LAKE FOREST – It’s easy to say that what he’ll go through on Saturday will be like any other coach that’s lost their job in one place then returned there with another team.
It’s just not that simple with Chuck Pagano and Indianapolis. The memories go beyond what happened at Lucas Oil Stadium and the big business that is professional football.
This was a life situation, this was personal, and makes this visit back to his former place of employment so much different from others in the league.
“You always hear about ‘Hoosier Hospitality,’ but until you live it like I had an opportunity to live it, you can’t appreciate it like I appreciate it. Just really, really good people,” said Pagano.
He found that out immediately in September of 2012, the first month of Pagano’s tenure as head coach of the coach when he was diagnosed with Leukemia during the Colts’ off week. The city immediately rallied around him, making “Chuckstrong” banners and merchandise while sending their support through various mediums over the next three months.
Pagano would beat the disease and return for the Colts’ regular season finale against the Texans on December 30th. With Bruce Arians leading the team in his absence, the Colts stunned the NFL with an 11-5 record and a Wild Card berth. The following week, Pagano coached his first playoff game in Indianapolis, losing to the eventual Super Bowl champion Ravens, the team he was with the year before, in the AFC Wild Card round.
That support which came so quickly after he arrived made an impression on the coach, one he kept with him throughout his time with the Colts.
“It was incredible,” said Pagano of the community support. “I was only there a short time before I was diagnosed; and then for that city and that community, the organization to embrace me and support me and my family through that whole journey. It just speaks to what we just talked about – that ‘Hoosier Hospitality.’ Again, living it like we lived it was truly amazing because they didn’t have to do that.
“There’s a lot more good in this world than bad, and you know, really, really good people.
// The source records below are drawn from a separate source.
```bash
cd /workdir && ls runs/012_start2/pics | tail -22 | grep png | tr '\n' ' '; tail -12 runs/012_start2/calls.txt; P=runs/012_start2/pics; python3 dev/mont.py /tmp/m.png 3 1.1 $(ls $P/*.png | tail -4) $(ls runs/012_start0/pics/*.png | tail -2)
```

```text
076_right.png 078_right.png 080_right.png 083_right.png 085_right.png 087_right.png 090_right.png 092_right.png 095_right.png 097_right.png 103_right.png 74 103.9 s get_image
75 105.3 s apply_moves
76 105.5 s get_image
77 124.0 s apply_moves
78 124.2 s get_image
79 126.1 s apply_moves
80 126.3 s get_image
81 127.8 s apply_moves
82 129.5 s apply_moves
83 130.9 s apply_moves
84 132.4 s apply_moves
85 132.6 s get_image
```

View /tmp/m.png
I was fortunate to be where I was at that time.”
Certainly, that will be on his mind when he steps onto Lucas Oil Stadium wearing the blue and orange for the first time. He hasn’t been there since he was fired in 2017 after three seasons without a playoff appearance. There’s a job for Pagano to do with the Bears, and that’s to help one of the best defenses in the NFL have a seamless transition between defensive coordinators.
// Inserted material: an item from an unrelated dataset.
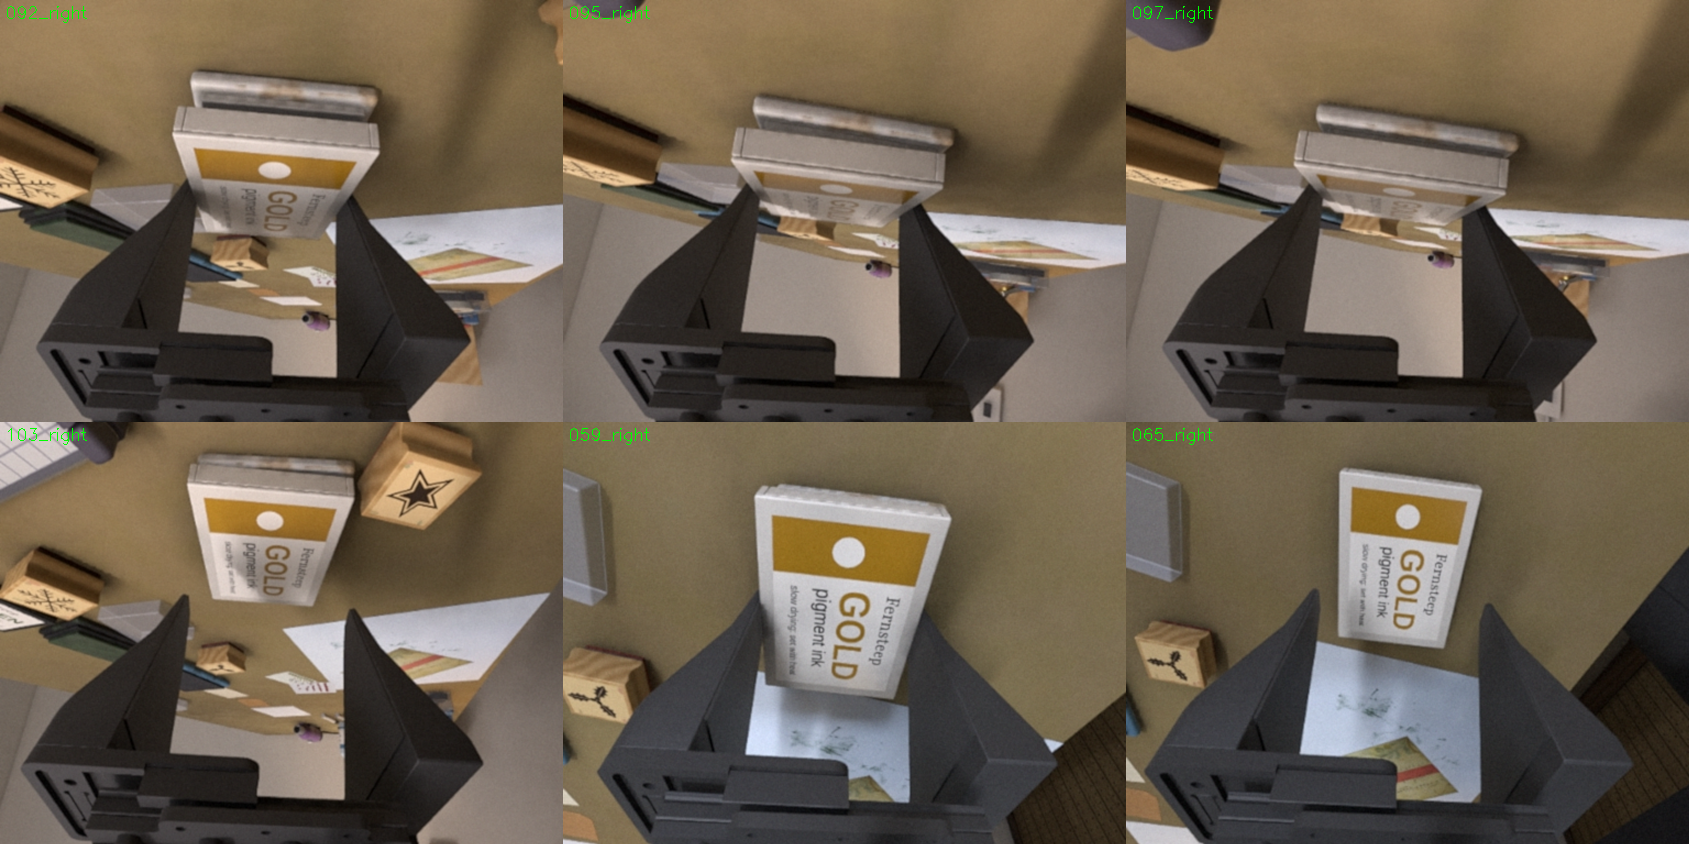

Yet it’s hard for him not to look around and remember that hospitality he was shown in this place, a positive that outweighs any negatives that happened after.
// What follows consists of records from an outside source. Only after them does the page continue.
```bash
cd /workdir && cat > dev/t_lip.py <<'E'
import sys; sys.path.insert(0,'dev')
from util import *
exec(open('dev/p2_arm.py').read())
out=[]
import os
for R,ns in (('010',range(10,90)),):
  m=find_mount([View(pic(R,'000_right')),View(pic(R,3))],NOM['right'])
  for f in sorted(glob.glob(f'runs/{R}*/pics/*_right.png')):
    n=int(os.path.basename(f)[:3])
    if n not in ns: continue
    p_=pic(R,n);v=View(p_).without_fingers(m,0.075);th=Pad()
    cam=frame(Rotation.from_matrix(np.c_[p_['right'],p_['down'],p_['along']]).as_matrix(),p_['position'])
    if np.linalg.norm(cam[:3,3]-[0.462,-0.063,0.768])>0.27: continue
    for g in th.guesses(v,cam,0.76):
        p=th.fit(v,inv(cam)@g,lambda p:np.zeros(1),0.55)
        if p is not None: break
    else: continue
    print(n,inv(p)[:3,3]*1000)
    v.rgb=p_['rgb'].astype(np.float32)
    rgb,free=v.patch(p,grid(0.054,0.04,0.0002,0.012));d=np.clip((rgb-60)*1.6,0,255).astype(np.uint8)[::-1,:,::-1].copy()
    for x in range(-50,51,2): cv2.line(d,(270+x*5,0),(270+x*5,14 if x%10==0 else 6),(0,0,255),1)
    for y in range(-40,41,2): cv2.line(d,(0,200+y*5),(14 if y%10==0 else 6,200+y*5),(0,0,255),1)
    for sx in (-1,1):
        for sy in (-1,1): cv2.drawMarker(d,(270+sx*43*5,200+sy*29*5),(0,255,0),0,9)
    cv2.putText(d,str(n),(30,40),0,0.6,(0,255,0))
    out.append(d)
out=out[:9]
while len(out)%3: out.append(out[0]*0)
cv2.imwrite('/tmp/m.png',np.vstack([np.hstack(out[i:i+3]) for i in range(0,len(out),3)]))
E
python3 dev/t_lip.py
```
“I’m sure once we get down there and step out onto the field and go through all the pregame stuff and see a lot of old faces and shake a lot of hands, high-fives and all that stuff, it’s business trip,” said Pagano. “We’ve got a game to play and all that stuff; there’s a lot on the line for a lot of these players. So our focus and energy and everything has been, you know, in our preparation for the game.
“But certainly I spent six great years there and a lot of fond memories so it will be pretty cool.”
Maybe he’ll get a little more “Hoosier Hospitality” from the fans on Saturday, even if he’s on a different sideline.